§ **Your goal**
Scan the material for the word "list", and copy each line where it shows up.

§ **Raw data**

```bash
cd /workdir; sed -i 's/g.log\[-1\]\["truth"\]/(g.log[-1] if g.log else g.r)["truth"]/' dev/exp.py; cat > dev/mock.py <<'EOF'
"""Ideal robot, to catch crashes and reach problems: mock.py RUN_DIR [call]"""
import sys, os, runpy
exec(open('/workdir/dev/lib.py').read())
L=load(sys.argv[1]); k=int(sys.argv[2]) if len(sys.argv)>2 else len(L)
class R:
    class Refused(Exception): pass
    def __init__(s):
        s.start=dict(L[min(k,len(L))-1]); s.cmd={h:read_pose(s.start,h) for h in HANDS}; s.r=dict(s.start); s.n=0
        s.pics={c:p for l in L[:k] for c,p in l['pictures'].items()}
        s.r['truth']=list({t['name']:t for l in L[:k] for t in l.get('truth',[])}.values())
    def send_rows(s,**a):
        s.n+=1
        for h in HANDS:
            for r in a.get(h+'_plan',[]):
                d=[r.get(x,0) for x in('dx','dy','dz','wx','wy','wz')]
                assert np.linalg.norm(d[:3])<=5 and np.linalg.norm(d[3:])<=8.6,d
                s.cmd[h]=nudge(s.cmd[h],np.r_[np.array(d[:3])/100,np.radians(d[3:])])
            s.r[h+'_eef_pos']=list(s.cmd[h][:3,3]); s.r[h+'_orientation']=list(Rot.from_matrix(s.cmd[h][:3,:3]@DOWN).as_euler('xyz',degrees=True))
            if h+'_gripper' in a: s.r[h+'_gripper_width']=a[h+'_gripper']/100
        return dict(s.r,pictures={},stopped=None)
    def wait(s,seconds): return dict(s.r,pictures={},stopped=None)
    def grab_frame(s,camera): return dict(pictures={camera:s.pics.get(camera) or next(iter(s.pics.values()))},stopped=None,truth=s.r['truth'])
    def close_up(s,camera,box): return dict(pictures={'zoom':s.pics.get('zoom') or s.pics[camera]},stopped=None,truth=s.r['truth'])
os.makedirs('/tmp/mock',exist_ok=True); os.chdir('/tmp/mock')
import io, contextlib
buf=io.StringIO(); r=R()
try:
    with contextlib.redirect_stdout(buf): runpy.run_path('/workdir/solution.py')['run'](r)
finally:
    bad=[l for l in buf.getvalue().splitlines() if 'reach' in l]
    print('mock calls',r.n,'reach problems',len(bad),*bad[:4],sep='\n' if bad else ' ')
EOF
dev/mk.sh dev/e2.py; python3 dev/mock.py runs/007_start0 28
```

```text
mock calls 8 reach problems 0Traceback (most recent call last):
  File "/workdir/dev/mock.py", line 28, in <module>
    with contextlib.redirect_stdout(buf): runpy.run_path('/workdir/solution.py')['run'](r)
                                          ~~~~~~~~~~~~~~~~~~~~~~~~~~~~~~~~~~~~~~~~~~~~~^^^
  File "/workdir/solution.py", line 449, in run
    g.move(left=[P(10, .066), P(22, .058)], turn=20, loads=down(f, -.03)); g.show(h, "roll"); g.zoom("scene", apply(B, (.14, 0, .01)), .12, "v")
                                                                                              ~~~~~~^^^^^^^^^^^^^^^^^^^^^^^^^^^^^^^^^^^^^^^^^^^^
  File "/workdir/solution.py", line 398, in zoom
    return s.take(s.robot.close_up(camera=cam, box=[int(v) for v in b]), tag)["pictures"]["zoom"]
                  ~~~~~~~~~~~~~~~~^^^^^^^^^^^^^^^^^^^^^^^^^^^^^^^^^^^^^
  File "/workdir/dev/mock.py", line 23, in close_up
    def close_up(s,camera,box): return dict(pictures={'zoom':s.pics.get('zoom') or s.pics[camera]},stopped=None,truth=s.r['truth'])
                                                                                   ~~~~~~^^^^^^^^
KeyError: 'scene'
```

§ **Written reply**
        s.r['truth']=list({t['name']:t for l in L[:k] for t in l.get('truth',[])}.values())
            s.r[h+'_eef_pos']=list(s.cmd[h][:3,3]); s.r[h+'_orientation']=list(Rot.from_matrix(s.cmd[h][:3,:3]@DOWN).as_euler('xyz',degrees=True))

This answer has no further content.